EL DÍA EN QUE DIOS SE EQUIVOCÓ
Recuerdo a un padre de familia que, hablando de su hijo, un joven de veinte años, que había muerto en un accidente, decía: “Mi hijo era un joven responsable y buen cristiano. Era el orgullo de la familia. Todos los que lo conocían, decían que era un muchacho extraordinario y que tenía mucho futuro por delante. Por eso, no puedo comprender por qué tuvo que morir en un accidente absurdo, provocado por un chofer borracho, que invadió la acera por donde caminaba tranquilamente. ¿Por qué Dios se lo llevó? Creo que ese día Dios se equivocó”.
Muchas personas piensan de esta manera ante la muerte de sus seres queridos, ante los sufrimientos de tantos niños inocentes o ante tantos seres humanos maltratados, esclavizados o asesinados injustamente en el mundo. ¿Por qué Dios permite todo esto? ¿Es que Dios se ha olvidado de ellos o simplemente se equivocó? Lo peor es que mucha gente, al no poder comprender a Dios, no lo quiere perdonar, acusándolo de ser el “culpable” de todas sus desgracias o de las desgracias de su familia. Y, para vengarse, ya no quieren rezar ni ir a la iglesia, guardándole rencor en su corazón. ¿Es que acaso el “castigar” así a Dios lo hará cambiar su manera de actuar o de pensar? ¿Es que el deseo de darle su “merecido” y gozarse de una dulce “venganza” los dejaré dormir más tranquilos o arreglará las cosas?
Y Dios sigue callando y “sufriendo” la indiferencia y el rechazo de tantos hijos que no lo pueden comprender. Si ellos fueran Dios, entonces, harían las cosas de distinta manera. Pero dejemos a Dios ser Dios y no queramos imponerle nuestras opiniones. Dios sabe lo que hace y “todo lo permite por nuestro bien” (Rom 8,28), aunque no lo entendamos.
Dios ve la cosas desde el punto de vista de la eternidad y sabe que los pequeños sufrimientos de esta vida, nos proporcionarán una inmensa alegría y felicidad en el cielo, si sabemos aceptarlos sin rebelarnos contra Él. Además, nadie tiene derecho a vivir ni un instante más. Cada momento de vida es un regalo maravilloso, que no sabemos hasta cuándo durará. Por eso, debemos aprovecharlo al máximo y vivir con responsabilidad, pues Dios tiene contados todos nuestros días (Sal 39,5).

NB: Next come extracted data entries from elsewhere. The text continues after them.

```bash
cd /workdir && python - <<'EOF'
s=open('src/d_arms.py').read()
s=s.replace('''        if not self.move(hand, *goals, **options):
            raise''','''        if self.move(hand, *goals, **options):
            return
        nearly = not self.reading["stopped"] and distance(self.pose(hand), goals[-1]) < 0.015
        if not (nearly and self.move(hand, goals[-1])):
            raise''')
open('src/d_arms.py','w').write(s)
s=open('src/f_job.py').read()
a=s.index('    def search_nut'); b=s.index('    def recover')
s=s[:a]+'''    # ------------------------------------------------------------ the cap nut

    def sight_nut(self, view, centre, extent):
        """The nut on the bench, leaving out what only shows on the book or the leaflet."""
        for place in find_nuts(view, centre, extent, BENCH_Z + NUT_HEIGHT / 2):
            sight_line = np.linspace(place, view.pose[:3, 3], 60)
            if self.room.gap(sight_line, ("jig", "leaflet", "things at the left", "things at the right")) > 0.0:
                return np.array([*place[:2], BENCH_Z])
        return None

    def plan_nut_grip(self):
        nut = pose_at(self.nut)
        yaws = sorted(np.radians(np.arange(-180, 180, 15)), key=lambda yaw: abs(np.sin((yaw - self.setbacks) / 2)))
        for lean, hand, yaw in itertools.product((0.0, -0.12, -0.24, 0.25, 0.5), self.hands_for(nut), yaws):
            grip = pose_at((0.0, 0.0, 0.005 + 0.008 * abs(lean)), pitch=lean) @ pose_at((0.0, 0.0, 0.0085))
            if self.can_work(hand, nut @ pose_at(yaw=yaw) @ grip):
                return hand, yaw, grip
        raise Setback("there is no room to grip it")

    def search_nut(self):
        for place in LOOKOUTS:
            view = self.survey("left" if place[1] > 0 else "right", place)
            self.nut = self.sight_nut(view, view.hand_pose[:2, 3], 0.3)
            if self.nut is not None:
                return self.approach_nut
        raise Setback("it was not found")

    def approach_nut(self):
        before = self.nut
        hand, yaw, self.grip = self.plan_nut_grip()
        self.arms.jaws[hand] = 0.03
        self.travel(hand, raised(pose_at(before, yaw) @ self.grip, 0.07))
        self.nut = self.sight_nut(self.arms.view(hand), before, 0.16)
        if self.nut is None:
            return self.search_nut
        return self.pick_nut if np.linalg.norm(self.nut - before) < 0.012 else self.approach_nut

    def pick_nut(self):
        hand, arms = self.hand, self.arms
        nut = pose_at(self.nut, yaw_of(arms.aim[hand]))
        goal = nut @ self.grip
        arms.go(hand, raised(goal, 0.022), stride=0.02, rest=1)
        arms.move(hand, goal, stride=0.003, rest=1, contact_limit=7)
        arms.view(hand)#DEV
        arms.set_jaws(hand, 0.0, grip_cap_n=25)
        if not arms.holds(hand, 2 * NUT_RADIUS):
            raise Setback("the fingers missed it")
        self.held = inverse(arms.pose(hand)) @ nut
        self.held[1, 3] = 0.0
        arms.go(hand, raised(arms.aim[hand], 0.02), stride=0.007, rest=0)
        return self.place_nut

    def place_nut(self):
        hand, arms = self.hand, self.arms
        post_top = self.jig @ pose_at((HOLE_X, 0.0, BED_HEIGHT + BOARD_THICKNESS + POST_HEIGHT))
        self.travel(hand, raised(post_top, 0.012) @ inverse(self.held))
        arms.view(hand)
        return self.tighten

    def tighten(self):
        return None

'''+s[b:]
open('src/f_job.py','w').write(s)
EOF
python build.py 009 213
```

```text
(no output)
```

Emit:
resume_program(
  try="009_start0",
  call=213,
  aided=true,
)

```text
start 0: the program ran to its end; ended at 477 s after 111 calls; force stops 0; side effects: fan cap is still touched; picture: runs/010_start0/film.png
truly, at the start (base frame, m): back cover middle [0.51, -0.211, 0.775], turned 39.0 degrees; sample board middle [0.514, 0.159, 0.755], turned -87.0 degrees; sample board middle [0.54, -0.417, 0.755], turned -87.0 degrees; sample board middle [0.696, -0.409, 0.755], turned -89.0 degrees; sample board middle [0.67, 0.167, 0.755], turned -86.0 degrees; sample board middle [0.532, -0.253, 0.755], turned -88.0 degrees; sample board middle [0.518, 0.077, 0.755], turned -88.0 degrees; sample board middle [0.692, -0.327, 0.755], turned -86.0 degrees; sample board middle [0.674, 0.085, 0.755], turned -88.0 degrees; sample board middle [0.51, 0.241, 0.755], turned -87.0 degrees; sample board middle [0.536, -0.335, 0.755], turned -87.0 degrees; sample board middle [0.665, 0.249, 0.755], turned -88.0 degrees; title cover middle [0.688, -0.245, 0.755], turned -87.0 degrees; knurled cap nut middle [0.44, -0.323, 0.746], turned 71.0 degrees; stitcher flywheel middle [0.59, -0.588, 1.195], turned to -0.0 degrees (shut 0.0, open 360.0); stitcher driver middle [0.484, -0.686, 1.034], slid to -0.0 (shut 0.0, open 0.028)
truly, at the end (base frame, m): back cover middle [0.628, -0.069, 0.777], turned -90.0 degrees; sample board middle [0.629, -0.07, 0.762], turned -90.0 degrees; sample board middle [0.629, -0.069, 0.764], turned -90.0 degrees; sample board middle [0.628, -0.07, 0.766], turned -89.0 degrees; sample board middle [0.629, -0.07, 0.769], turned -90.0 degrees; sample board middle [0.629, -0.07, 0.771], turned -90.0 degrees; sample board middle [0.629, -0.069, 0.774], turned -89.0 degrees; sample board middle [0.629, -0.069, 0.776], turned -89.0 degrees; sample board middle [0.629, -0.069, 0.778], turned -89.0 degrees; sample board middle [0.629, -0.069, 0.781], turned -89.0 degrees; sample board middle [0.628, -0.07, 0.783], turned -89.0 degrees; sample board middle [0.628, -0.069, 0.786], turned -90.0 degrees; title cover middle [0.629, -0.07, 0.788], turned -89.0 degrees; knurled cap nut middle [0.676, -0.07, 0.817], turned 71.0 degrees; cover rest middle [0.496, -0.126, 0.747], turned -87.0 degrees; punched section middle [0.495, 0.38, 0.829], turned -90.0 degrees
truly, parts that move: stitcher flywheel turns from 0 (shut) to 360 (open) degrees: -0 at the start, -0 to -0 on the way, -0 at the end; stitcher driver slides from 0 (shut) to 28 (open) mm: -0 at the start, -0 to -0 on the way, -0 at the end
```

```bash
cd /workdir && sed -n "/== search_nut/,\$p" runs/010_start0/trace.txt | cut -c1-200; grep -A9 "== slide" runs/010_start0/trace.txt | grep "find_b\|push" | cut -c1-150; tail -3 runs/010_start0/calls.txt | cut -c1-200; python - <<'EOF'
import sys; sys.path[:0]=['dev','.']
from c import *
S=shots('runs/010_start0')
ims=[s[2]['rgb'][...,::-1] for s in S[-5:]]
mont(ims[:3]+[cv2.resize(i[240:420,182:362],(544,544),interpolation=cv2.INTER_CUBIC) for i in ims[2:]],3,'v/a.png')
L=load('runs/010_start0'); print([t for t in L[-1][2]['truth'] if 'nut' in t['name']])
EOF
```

Dios no se goza con nuestros males y sufrimientos. Dios también “sufre” con nosotros. Solamente nos pide paciencia y amor. Al final de cuentas, nadie se “muere” de infarto ni de accidente ni de enfermedad o de injustas torturas o violencias ajenas…Todos mueren en el momento en que Dios los llama a cada uno y le dice: “Hijo mío, ha llegado tu hora, preséntame tus cuentas”. El medio para llamarnos puede ser un accidente o la violencia de un asesino, pero Dios controla todo y todo lo permite por nuestro bien. Después de la muerte, ya no habrá más dolor ni sufrimiento y todo será paz y felicidad. Vale la pena haber vivido y ser feliz después eternamente. Por eso, demos gracias a Dios por la vida y nunca nos rebelemos contra sus planes, sino procuremos vivir en plenitud cada instante de vida que Él nos conceda.